01:48 Yeah, I'm glad you mentioned that. Because what occurred to me when I was reading this
01:54 is that Elon Musk has said for that first university, he did it primarily to begin with
02:02 because he wanted his children to have a better school. With this new primary and secondary
02:07 school in Austin, he's had conversation around not being confident that there's enough excellent
02:14 STEM, future excellent STEM employees to staff up his own company. So this feels different
02:23 to me than many of the other education philanthropists in that often they will say that they're trying
02:29 to do this to, you know, further society, make a more educated society. Am I thinking
02:34 about that the right way? Is the way Elon Musk is approaching this a little different
02:38 than other philanthropists that you've covered?
02:41 It does seem a little bit more self-serving. I mean, one thing that I did read about this
02:45 new proposed school is that there's no guarantee that the children of trustees or professors
02:53 will gain admission to the school. But does that mean that they won't get admission to
02:59 the school? And it does have that little patina of more self-serving than, for example, we
03:04 just did, we just published a list earlier this week of the 15 largest individual donations
03:12 to colleges and universities ever. And, you know, a lot more, most of those, pretty much
03:19 I would say all of those are serving a potentially much broader population. Although a lot of
03:27 them are going to very well-funded universities. But for example, the largest one of those
03:32 gifts was $1.8 billion from Mike Bloomberg, the former mayor of New York City and the
03:36 co-founder of Bloomberg, the media and financial information company. And that actually is
03:44 going to help, this was made in 2018, it's going to help Johns Hopkins undergrad students
03:50 not have to graduate with debt. So instead of having to take out loans, they're able
03:54 to get financial aid. So it's all earmarked for financial aid.

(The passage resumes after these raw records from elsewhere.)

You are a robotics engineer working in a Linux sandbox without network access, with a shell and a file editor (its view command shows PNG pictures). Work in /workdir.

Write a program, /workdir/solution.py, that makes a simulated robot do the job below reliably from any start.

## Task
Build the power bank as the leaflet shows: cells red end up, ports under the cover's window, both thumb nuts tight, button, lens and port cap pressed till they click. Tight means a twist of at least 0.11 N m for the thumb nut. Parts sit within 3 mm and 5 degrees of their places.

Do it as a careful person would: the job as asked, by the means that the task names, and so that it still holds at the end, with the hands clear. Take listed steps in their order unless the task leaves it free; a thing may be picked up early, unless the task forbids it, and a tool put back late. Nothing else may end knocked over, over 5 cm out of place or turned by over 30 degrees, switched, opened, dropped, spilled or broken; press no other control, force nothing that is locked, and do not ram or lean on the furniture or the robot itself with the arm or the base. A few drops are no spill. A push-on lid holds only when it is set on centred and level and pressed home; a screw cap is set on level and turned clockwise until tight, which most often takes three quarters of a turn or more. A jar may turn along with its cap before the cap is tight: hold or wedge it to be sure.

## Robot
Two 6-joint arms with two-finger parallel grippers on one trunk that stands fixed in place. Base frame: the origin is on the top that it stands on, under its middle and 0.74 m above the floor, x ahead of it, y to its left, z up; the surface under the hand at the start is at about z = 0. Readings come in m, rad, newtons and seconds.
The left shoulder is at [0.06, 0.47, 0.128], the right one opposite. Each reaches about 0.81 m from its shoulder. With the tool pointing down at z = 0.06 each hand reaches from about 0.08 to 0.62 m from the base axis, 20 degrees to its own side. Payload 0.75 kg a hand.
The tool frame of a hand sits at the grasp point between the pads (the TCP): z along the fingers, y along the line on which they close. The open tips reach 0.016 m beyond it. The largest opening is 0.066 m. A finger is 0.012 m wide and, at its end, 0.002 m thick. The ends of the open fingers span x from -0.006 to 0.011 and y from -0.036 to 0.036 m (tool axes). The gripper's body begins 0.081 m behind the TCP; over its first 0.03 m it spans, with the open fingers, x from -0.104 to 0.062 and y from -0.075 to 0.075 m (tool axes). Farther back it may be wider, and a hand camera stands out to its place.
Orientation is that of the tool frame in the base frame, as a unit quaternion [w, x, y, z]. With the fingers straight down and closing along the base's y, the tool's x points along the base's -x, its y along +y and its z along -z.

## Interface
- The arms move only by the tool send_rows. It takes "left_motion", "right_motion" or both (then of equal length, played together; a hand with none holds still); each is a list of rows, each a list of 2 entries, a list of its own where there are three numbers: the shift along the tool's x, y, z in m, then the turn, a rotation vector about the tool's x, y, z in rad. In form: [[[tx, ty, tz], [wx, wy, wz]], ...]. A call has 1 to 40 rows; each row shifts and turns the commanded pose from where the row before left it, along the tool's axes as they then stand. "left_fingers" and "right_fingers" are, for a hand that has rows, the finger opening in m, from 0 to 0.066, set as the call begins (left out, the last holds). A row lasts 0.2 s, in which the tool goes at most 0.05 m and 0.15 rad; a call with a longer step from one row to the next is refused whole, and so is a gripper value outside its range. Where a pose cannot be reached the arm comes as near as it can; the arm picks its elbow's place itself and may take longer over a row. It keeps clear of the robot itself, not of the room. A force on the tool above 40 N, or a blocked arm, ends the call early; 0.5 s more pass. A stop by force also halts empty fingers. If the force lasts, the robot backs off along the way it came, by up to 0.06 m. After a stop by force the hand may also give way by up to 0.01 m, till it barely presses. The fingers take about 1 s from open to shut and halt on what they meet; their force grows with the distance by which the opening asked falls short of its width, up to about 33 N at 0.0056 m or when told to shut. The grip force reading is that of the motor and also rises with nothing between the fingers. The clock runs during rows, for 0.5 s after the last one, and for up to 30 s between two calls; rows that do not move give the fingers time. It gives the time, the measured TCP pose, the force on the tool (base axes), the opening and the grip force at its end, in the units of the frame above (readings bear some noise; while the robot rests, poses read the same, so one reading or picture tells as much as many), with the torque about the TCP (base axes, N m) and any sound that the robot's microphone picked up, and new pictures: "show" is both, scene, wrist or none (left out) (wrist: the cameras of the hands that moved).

04:00 Another big new donation, new-ish donation was $1.1 billion pledge from John Doar and
04:07 his wife, Ann. John's a venture capitalist at Kleiner Perkins, to Stanford for a new
04:12 sustainability school. So that would, you know, that's a benefit for everybody that's
04:16 going to study sustainability at Stanford. There's a school for that, they've hired professors
04:21 and that stuff. So that's not necessarily tied to John Doar's family. So I think there
04:27 is a little, there's definitely a difference there. I mean, I will say that Elon is not
04:31 the only one who's like, I can do a school better myself. I mean, these gifts we looked
04:36 at are going to establish universities. There have been other billionaires that have started,
04:41 not too many, but one of the ones that come to mind who started just a school similar,
04:45 maybe similar to Elon's is Jeff Green, a Florida-based real estate billionaire who started the Green
04:50 School in Palm Beach, which is a pre-K through 12th grade school. You know, I think it came
04:57 out of the similar maybe frustration that Elon has with the existing education system
05:02 that, you know, we can do better, right? And I mean, I think this is a theme that you hear.
05:06 I mean, there have been stories about maybe not billionaires, but I live in San Francisco.
05:11 There are certainly schools that have been started by groups of tech employees to create
05:17 a small school for their kids because they think they can do better than the public schools
05:20 are doing or even existing private schools. So there is kind of a trend of like we can
05:25 do better for our kids than is out there.
05:27 Yeah. And how about, so you referenced those other billionaires who are wealth holders,
05:33 we'll call them in case there are hundreds of millionaires that decided to try it themselves,
05:41 create a brand, launch a brand new school, whether it's for profit or not for profit.
05:45 In Mr. Musk's case, this is a not for profit school. But what does this hundred million
05:54 dollars look like compared to those other wealthy Americans or world's wealthiest who
06:02 decide to launch? Like what is a hundred million? When you hear that, does that feel like, oh,
06:07 that's pretty big? Or does that feel like, you know?
06:10 I mean, it's interesting. It's, you know, compared to Musk's fortune, which we put around
06:16 two hundred and forty two billion or so, depending on the day, you know, Tesla stock goes up
06:21 and down every day. A hundred million dollars is a drop in the bucket compared to his fortune.
06:27 Right. A hundred million dollars, though, is a pretty big piece of all of the money
06:32 that we calculate that Elon Musk so far has given away about four hundred million dollars.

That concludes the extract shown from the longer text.